Ian Therkleson

Personal information
- Full name: Ian James Therkleson
- Born: 11 October 1938 Wellington, New Zealand
- Died: 16 November 2025 (aged 87) Brisbane, Queensland, Australia
- Batting: Right-handed
- Role: Wicketkeeper-batsman

Domestic team information
- 1966/67–1973/74: Wellington

Career statistics
| Competition | First-class | List A |
| Matches | 39 | 8 |
| Runs scored | 1,004 | 63 |
| Batting average | 21.82 | 12.60 |
| 100s/50s | 0/2 | 0/0 |
| Top score | 71 | 22 |
| Catches/stumpings | 93/7 | 5/1 |
- Source: Cricinfo, 25 November 2025

= Ian Therkleson =

New Zealand cricketer (1938–2025)

Ian James Therkleson (11 October 1938 – 16 November 2025) was a New Zealand cricketer. He played in 39 first-class and eight List A matches for Wellington between 1966 and 1974.

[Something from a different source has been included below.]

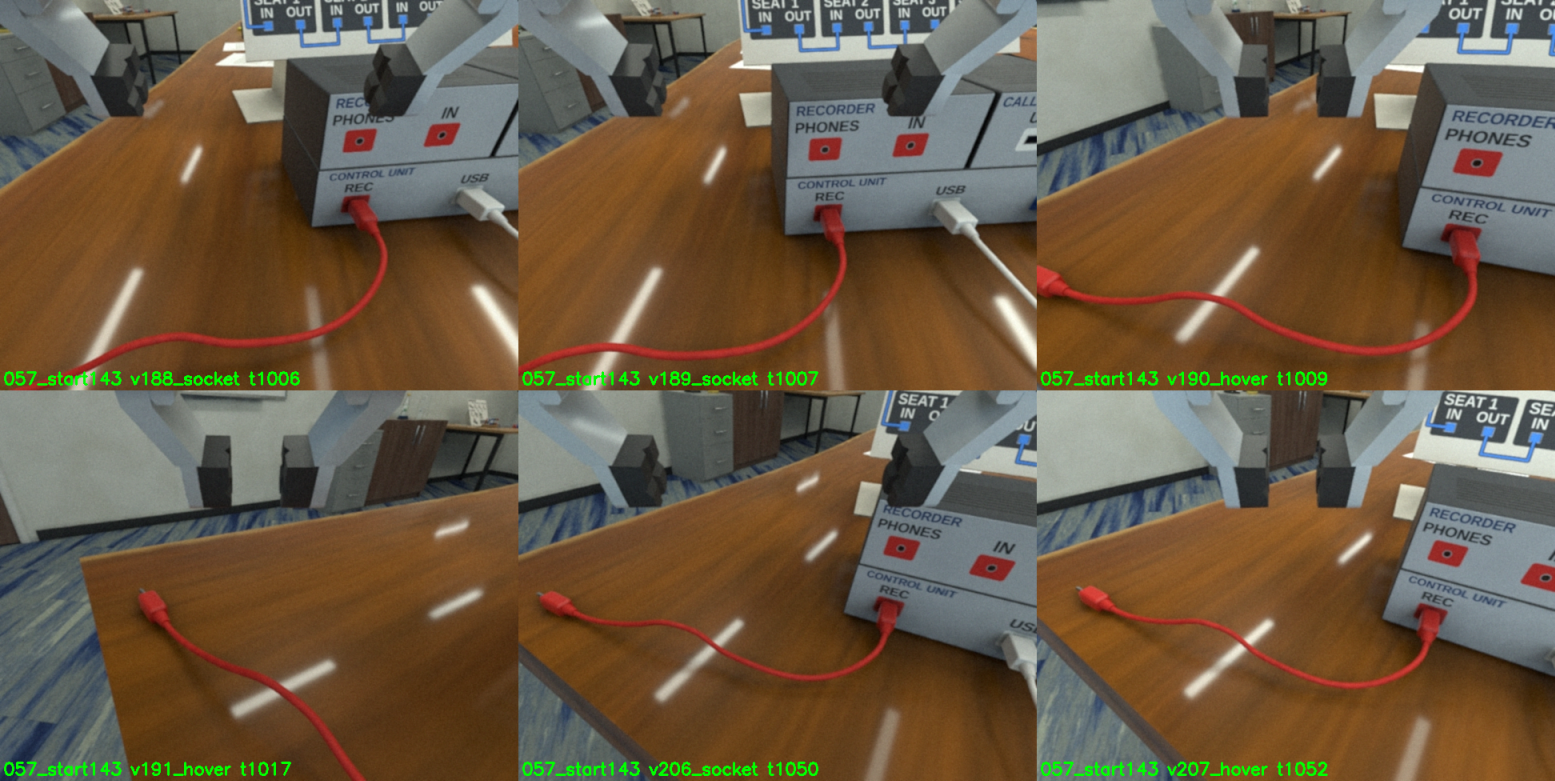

During the 1966–67 season, Therkleson was considered to be one of New Zealand's best wicket-keepers and, helped by his batting ability, close to national selection. He was asked by the national selectors to be ready to tour Australia in 1967–68 in case any of the selected players withdrew.

Therkleson was a member of Wellington's Plunket Shield-winning teams in 1972–73 and 1973–74, his last season. He also played Hawke Cup cricket for Hutt Valley from 1959 to 1974, and was a member of the side that won the title in 1967–68. On 16 November 2025, Therkleson died aged 87.